AI Act: EU policymakers nail down rules on AI models, butt heads on law enforcement

This article is authored by Luca Bertuzzi for Euractiv.

After 22 hours of intense negotiations, EU policymakers found a provisional agreement on the rules for the most powerful AI models, but strong disagreement in the law enforcement chapter forced the exhausted officials to call for a recess.

The AI Act is a landmark bill to regulate Artificial Intelligence based on its capacity to cause harm. The file is at the last stage of the legislative process as the EU Commission, Council, and Parliament meet in so-called trilogues to hash out the final provisions.

The final trilogue started on Wednesday (6 December) and lasted almost uninterruptedly for an entire day until a recess was called for Friday morning. In this first part of the negotiation, an agreement has been found on regulating powerful AI models.

Scope

The regulation’s definition of AI takes all the main elements of the OECD’s definition, although it does not repeat it word for word.

As part of the provisional agreement, free and open-source software will be excluded from the regulation’s scope unless they are a high-risk system, prohibited applications or an AI solution at risk of causing manipulation.

On the negotiators’ table after the recess will be the issue of the national security exemption, since EU countries, led by France, asked for a broad exemption for any AI system used for military or defence purposes, including for external contractors.

Another point to discuss is whether the regulation will apply to AI systems that were on the market before it started to apply if they undergo a significant change.

Foundation models

According to a compromise document seen by Euractiv, the tiered approach was maintained with an automatic categorisation as ‘systemic’ for models that were trained with computing power above 10~25 floating point operations.

A new annexe will provide criteria for the AI Office to make qualitative designation decisions ex officio or based on a qualified alert from the scientific panel. Criteria include the number of business users and the model’s parameters, and can be updated based on technological developments.

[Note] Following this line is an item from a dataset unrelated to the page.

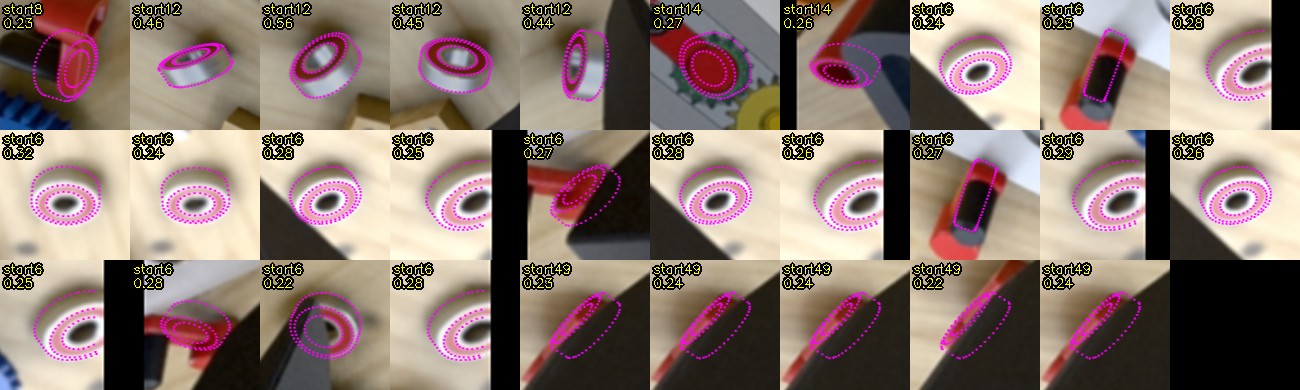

Transparency obligations will apply to all models, including publishing a sufficiently detailed summary of the training data “without prejudice of trade secrets”. AI-generated content will have to be immediately recognisable.

Importantly, the AI Act will not apply to free and open source models whose parameters are made publicly available, except for what concerns implementing a policy to comply with copyright law, publishing the detailed summary, obligations for systemic models, and the responsibilities along the AI value chain.

For the top-tier models, the obligations include model evaluation, assessing and keeping track of systemic risks, cybersecurity protection, and reporting on the model’s energy consumption.

The codes of practice are only meant to complement the binding obligations until harmonised technical standards are put in place, and the Commission will be able to intervene via delegated acts if the process is taking too long.